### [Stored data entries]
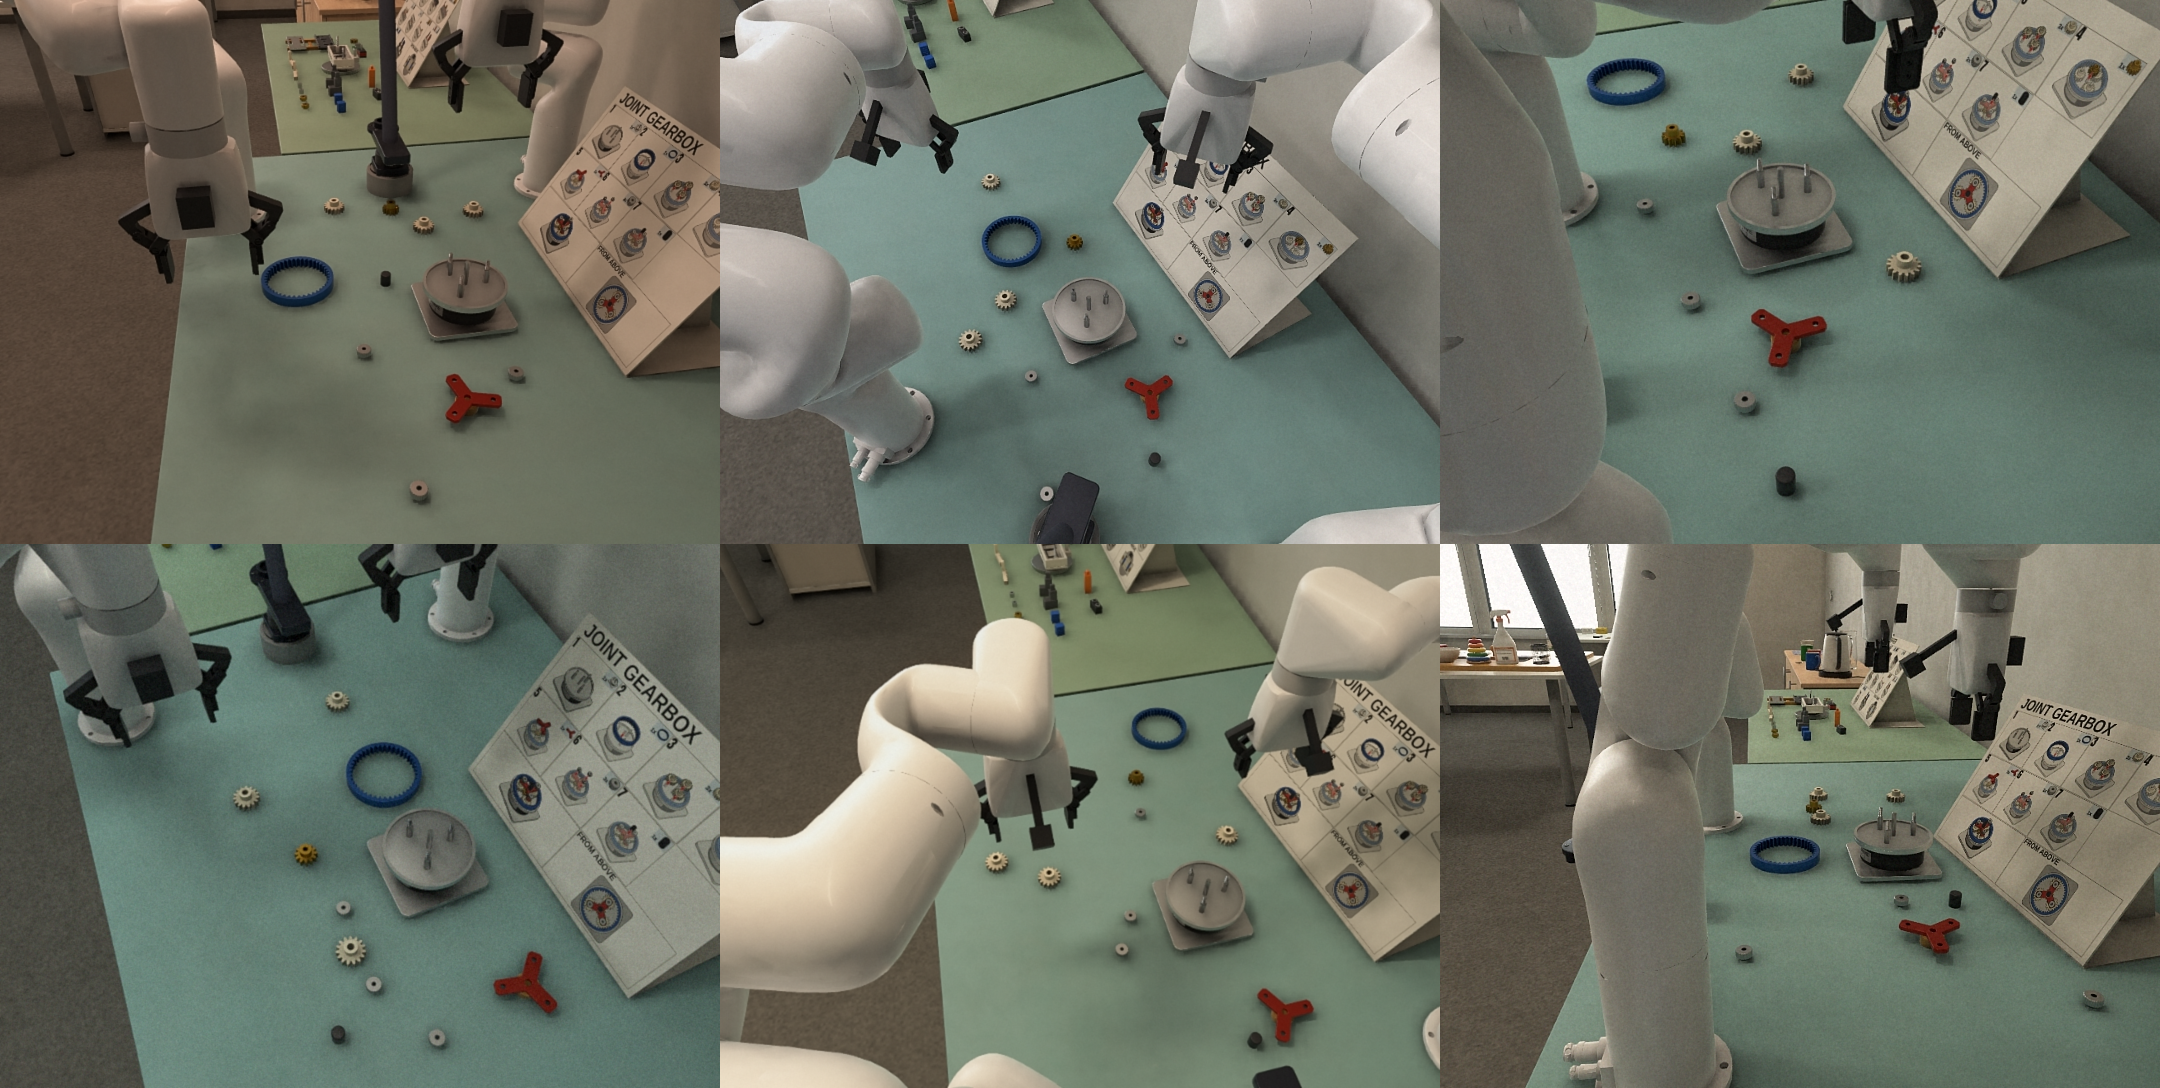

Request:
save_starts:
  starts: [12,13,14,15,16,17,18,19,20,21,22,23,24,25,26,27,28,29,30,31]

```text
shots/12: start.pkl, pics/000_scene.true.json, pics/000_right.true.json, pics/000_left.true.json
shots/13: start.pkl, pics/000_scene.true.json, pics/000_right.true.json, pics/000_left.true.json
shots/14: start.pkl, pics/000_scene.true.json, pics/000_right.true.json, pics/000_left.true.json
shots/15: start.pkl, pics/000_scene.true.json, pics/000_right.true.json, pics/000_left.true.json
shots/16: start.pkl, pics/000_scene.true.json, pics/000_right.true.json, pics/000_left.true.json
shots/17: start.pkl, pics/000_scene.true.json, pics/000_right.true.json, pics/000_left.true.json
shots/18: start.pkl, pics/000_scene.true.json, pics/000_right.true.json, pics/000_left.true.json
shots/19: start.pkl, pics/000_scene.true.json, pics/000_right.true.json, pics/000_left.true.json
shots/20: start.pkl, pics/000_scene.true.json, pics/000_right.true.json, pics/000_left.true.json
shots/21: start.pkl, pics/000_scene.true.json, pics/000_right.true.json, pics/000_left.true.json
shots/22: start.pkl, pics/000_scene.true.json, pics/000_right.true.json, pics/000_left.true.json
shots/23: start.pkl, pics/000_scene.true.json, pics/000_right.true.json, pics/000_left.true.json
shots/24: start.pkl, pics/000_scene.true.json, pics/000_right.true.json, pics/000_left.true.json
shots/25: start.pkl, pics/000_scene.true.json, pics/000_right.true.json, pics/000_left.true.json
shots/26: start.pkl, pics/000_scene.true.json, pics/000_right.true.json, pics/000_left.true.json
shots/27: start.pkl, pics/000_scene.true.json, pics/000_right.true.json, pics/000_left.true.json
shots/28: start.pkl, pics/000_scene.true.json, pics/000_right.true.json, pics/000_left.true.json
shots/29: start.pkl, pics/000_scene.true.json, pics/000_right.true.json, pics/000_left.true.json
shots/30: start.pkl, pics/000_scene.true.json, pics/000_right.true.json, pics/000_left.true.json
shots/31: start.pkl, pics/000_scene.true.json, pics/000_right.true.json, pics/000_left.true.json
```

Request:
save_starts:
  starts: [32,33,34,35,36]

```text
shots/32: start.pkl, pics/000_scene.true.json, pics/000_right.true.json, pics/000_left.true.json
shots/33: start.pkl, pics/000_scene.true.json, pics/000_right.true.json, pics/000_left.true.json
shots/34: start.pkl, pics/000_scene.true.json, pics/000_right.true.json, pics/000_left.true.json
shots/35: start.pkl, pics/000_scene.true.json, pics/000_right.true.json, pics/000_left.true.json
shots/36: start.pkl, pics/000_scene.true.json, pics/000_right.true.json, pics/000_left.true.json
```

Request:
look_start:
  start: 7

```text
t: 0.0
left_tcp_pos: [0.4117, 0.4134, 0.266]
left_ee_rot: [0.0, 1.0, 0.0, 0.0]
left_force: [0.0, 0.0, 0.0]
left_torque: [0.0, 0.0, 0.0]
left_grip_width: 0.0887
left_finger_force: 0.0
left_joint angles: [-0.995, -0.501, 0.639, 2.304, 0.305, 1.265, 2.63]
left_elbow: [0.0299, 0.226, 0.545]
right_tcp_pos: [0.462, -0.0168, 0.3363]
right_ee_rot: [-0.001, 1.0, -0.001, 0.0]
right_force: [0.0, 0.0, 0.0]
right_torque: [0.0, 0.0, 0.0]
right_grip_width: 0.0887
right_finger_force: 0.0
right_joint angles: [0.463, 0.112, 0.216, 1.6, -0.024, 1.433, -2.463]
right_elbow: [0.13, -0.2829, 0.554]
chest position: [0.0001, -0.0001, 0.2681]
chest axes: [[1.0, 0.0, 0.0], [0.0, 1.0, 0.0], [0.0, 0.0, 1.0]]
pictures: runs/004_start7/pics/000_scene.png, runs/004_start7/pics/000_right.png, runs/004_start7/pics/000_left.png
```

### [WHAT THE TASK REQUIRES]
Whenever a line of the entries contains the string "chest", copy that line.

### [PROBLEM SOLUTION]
chest position: [0.0001, -0.0001, 0.2681]
chest axes: [[1.0, 0.0, 0.0], [0.0, 1.0, 0.0], [0.0, 0.0, 1.0]]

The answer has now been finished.